Plus the lack of beer (after coffee).
But okay. Remember, last week, we nominated some biz journalists for the Glassman award. That prize is named after our favorite fearless forecaster, the man who co-wrote Dow 36,000 and is still ticking away, like a watch that tells the correct time once in a century, at the Washington Post. Yesterday, we were overjoyed to see this conservative pantaloon defending his thesis on the Wall Street Journal op ed page.
It takes the tiniest bit of gall to defend the ideas set forth in that 1999 book in 2002. And there's the pesky problem with the 7 to 8 trillion dollars lost in the popping of the high nineties bubble. But Glassman is having none of it. He's still forecasting that Dow 36,000, although, uh, there's no date set for it now. Rather like the launch of the starship enterprise and various of H.G. Well's scientific romances, Glassman's Dow number is set for sometime in the indeterminate future.
What is interesting is not his popcock prediction, however. It is the political coloring that he gives to investing in the stock market. With Gilder and Larry Kudlow, Glassman is a new economics conservative.

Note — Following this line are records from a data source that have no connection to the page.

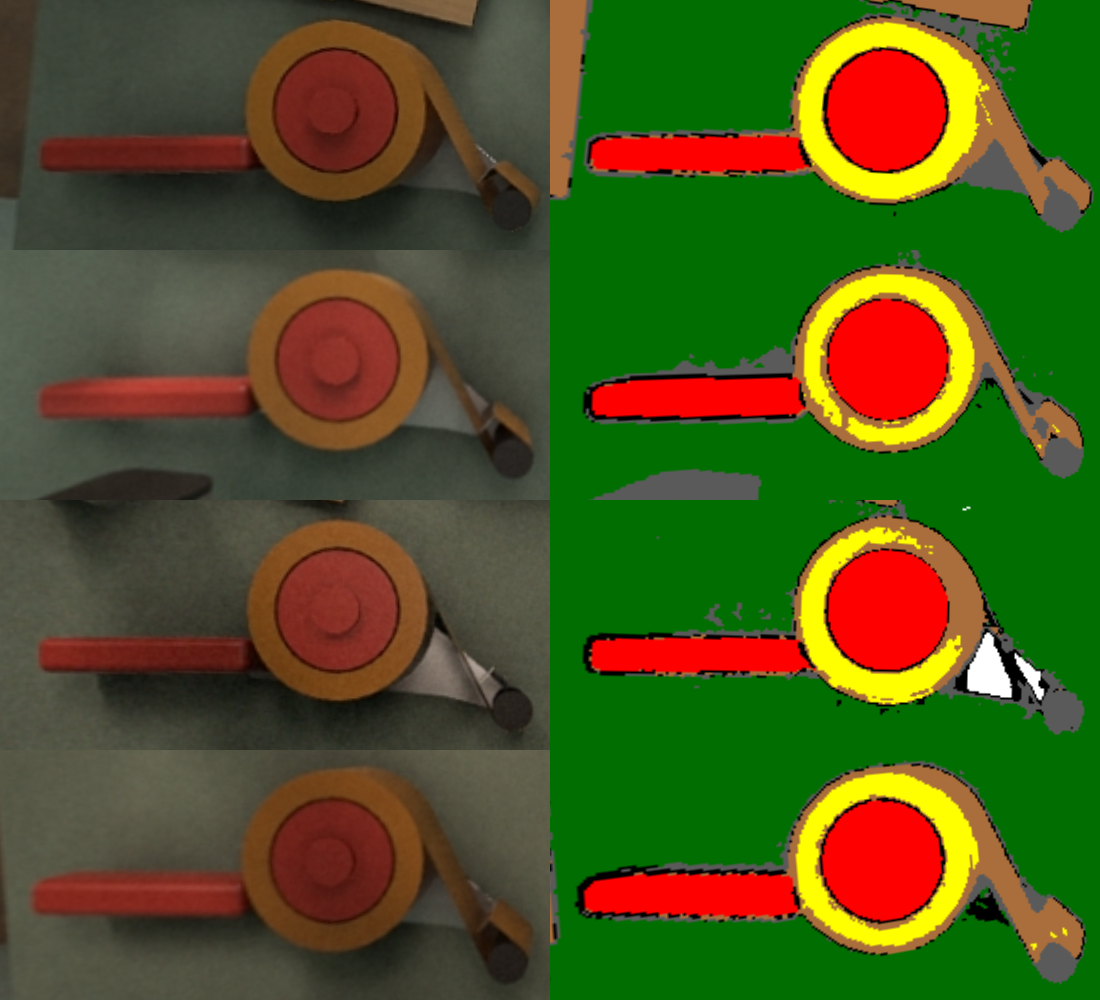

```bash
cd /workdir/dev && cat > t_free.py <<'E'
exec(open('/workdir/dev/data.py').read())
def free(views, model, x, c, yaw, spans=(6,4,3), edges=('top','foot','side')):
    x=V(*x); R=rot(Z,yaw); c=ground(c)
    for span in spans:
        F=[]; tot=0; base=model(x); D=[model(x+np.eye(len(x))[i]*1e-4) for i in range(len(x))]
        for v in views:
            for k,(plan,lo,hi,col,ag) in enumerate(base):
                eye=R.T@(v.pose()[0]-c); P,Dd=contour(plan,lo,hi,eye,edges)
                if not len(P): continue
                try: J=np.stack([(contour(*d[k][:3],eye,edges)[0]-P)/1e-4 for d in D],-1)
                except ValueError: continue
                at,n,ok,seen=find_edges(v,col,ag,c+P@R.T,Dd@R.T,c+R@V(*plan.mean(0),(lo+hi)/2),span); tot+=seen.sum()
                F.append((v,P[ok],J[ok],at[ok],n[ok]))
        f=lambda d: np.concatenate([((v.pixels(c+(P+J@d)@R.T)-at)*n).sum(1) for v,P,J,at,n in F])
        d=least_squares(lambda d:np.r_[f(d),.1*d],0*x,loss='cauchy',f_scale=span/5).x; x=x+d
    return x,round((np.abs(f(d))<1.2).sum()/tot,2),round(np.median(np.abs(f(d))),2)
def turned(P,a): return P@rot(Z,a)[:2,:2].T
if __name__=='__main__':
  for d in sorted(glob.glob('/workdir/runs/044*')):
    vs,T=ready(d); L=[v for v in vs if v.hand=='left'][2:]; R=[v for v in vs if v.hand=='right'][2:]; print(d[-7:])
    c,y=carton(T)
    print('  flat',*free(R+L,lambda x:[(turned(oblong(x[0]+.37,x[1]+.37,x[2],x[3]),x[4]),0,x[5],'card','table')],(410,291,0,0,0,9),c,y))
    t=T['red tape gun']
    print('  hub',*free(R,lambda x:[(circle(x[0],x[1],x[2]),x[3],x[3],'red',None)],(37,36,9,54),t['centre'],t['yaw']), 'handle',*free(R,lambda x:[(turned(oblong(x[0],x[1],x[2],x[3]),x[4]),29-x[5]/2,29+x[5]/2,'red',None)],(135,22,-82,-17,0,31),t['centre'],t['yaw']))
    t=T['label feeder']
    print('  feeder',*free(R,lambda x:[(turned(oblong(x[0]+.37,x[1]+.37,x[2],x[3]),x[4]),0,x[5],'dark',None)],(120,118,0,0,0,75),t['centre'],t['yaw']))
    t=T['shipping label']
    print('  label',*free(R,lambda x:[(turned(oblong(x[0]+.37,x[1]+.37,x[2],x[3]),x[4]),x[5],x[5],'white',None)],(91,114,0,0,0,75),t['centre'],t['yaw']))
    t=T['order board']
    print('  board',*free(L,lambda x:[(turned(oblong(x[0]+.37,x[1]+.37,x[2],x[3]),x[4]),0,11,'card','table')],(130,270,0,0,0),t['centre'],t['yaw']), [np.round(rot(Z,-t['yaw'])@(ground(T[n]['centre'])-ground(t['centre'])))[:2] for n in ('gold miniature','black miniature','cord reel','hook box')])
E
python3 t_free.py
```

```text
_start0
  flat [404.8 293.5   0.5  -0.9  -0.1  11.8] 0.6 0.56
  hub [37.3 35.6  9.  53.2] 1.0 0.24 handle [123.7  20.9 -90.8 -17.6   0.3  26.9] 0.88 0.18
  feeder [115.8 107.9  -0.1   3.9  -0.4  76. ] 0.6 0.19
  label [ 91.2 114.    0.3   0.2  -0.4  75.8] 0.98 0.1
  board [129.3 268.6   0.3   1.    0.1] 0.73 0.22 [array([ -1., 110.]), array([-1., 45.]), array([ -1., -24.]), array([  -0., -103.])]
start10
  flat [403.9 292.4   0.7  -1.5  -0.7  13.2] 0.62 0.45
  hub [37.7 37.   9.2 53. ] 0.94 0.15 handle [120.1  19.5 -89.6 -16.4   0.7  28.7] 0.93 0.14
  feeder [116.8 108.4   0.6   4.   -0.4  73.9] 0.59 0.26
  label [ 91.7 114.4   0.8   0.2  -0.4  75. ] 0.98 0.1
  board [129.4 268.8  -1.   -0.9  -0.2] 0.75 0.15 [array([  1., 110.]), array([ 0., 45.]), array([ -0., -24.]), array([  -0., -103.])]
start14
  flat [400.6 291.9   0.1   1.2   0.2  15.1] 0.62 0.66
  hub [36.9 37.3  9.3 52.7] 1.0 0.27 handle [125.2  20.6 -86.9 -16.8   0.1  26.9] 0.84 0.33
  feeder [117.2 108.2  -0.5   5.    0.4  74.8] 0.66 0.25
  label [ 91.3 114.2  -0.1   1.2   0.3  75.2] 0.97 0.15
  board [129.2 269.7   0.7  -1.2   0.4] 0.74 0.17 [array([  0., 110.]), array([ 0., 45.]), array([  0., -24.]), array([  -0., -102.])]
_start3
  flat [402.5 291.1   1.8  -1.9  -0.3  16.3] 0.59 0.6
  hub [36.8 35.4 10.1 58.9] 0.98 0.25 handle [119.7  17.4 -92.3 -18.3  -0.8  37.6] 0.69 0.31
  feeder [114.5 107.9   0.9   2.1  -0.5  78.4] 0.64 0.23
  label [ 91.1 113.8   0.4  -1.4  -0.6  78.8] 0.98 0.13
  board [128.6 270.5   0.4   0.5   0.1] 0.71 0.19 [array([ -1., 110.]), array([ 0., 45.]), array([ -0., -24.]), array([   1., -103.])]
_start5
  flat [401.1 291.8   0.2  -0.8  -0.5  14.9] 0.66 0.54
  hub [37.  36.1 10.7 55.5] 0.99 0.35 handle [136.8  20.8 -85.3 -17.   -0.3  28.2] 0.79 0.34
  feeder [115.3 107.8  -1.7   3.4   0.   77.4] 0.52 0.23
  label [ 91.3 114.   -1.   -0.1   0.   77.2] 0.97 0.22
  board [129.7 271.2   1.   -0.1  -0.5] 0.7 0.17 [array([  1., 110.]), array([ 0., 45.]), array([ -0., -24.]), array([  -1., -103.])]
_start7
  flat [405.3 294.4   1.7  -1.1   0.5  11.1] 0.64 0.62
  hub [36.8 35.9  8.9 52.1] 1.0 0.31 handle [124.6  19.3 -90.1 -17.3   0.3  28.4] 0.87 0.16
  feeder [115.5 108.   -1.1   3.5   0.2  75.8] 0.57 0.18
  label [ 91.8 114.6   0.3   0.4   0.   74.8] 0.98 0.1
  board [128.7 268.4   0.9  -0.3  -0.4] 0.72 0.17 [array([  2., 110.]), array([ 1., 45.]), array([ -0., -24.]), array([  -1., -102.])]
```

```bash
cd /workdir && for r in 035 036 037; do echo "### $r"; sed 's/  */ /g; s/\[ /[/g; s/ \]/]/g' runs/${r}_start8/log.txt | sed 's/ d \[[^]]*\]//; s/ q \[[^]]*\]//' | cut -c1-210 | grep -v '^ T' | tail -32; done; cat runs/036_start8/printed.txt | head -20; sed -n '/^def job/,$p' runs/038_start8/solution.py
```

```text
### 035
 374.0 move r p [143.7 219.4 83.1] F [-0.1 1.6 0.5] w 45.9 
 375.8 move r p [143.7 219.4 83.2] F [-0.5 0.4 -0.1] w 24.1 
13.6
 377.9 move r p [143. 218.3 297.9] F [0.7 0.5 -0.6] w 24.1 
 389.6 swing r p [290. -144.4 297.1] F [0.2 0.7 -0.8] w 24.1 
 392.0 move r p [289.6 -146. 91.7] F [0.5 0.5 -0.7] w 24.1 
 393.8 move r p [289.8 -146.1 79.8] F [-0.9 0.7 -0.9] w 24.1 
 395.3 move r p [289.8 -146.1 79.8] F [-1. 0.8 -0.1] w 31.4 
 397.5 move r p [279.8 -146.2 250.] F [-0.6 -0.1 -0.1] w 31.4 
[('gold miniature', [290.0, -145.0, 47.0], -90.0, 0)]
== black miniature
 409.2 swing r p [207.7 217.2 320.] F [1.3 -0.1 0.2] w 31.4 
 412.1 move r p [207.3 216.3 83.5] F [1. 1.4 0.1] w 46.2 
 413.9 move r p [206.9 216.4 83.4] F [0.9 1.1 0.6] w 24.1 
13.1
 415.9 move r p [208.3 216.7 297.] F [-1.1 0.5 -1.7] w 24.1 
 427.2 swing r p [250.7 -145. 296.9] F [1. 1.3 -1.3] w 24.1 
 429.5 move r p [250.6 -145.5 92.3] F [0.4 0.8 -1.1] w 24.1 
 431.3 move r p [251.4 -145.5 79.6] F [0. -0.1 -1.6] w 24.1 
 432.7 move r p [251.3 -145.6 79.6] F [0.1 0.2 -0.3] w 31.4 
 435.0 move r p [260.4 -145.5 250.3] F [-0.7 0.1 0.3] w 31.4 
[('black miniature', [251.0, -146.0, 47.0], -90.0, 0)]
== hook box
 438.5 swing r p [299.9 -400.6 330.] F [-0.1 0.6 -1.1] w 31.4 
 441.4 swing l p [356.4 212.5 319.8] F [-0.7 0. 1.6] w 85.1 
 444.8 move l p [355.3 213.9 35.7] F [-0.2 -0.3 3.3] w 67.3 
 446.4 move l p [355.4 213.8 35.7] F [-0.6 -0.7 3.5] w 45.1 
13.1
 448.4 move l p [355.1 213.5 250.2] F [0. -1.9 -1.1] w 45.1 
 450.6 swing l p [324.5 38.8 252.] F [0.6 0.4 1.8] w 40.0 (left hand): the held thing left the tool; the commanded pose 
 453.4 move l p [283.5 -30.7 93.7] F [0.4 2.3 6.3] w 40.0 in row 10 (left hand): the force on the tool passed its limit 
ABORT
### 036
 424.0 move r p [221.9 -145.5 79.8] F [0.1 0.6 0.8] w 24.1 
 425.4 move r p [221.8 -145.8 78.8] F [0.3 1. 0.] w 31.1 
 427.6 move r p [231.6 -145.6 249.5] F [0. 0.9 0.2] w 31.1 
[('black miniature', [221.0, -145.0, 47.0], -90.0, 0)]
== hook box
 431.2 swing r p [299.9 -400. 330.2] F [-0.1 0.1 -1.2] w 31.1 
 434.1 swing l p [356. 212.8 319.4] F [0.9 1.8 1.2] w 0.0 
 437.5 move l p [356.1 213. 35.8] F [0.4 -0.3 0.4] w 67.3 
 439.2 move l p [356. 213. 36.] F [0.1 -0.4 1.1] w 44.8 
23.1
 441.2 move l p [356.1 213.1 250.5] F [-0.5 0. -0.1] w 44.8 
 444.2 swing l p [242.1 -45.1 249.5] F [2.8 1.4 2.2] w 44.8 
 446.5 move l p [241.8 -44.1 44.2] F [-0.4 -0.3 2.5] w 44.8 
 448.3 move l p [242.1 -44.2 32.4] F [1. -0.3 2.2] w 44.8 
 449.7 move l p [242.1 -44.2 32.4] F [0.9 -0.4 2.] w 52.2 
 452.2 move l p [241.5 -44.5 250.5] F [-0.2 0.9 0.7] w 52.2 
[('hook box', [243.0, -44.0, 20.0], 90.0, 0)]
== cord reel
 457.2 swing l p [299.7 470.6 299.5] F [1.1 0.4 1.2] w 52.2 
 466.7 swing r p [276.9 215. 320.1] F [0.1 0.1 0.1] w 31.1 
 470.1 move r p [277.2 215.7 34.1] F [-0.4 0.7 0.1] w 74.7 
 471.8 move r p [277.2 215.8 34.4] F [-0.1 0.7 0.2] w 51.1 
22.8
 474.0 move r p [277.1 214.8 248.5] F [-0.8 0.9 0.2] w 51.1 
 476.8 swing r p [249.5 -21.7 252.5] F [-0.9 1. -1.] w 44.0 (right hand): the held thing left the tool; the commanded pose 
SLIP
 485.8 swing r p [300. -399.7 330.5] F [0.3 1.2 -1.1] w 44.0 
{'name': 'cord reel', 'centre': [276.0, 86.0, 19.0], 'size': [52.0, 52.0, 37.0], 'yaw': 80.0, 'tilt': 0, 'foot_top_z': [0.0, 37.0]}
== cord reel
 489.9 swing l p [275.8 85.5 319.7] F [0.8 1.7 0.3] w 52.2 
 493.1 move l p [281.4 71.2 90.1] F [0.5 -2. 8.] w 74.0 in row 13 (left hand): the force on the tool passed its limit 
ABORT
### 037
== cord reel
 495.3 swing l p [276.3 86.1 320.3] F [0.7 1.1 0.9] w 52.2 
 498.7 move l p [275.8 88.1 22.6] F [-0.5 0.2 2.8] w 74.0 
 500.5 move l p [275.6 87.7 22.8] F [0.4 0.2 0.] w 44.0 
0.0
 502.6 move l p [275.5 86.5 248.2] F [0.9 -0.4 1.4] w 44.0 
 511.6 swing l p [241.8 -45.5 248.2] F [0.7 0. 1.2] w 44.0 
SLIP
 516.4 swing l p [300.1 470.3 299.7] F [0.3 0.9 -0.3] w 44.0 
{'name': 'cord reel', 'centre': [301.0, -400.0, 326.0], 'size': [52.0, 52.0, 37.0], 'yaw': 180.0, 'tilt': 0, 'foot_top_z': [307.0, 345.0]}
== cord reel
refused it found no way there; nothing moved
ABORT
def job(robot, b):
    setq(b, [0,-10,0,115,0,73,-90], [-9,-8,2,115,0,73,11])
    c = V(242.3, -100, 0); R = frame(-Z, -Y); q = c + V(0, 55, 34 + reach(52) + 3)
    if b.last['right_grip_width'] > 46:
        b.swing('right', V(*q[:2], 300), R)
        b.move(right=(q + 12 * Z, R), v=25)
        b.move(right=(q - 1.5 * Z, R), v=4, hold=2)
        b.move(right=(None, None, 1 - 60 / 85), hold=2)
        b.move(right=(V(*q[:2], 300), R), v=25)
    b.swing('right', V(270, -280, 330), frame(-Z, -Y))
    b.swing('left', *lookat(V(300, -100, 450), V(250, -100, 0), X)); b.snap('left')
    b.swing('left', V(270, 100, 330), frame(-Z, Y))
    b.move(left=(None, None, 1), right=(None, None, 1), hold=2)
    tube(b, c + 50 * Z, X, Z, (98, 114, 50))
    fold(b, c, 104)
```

Let's quote from the next to last grafs of his piece:
"If anything has changed since our book appeared, it is increasing respect for the debunked strategy of market timing. Robert Shiller, the economist whose book "Irrational Exuberance" appeared in 2000, has been celebrated as a Timer Saint. But Mr. Shiller was bearish while the market was setting new records. His theory was laid out with fanfare in 1996, when, with the Dow at 5427, he said his data "implied an expected decline in the real Standard and Poor Index over the next 10 years of 38.07 percent." But six years later, despite a long bear market, the Dow is up about 60%; the S&P, 40%.
"Our noisiest critics, Paul Krugman in the New York Times and various Slate.com scribblers, willfully distort our arguments. And no wonder. If Americans continue to embrace long-term stock investing, the role of the state as dispenser of retirement benefits will shrink or disappear. And the "war" between capital and labor will be over. Unfortunately, many politicians and journalists have a vested interest in spreading fear and chasing people out of stocks -- even though stock investing is the most reliable route to accumulating wealth."
The "war" between capital and labor is one of those Old Economics things. And it was recognized by Old Economics conservatives. That's why the stereotype of the conservative, from the thirties to the sixties, was of a Taft voting, bondholding Republican. This kind of conservative wanted to stand athwart the stream of history, with a bond paying a secure dividend, and yell halt. While the difference between bonds and stocks -- and Glassman's silliness about what the stock market is about -- has a technical aspect around which Glassman, et al weave their tales, the synbolism of stock conservativism is more important.
That symbolism goes something like this: far from standing athwart the stream of history, the stock conservative wants to surf on it, as ever more technical marvels produce prosperity for all of us. The divide of class was not just a Marxist construct -- traditionally, conservativism has recognized and embraced the governing class -- the owners. Conservatives of the Burkean variety have always believed that this class isn't defined simply by their statistically greater wealth, but by such emergent qualities as leadership, a concern for order, and the guardianship of tradition.
Stock conservatives have a different dream. In this dream, the workers on the other side of the divide take on not only some small share of ownership, but the Burkean role alloted to the owners.
For this to actually occur, the workers have to operate like the owners. For instance, they have to keep their capital in stock, aligning their interests with the interests of corporate America. If they keep their money in bonds, even corporate bonds, their interest are eventually going to be aligned with the Treasury department -- that is, with the government.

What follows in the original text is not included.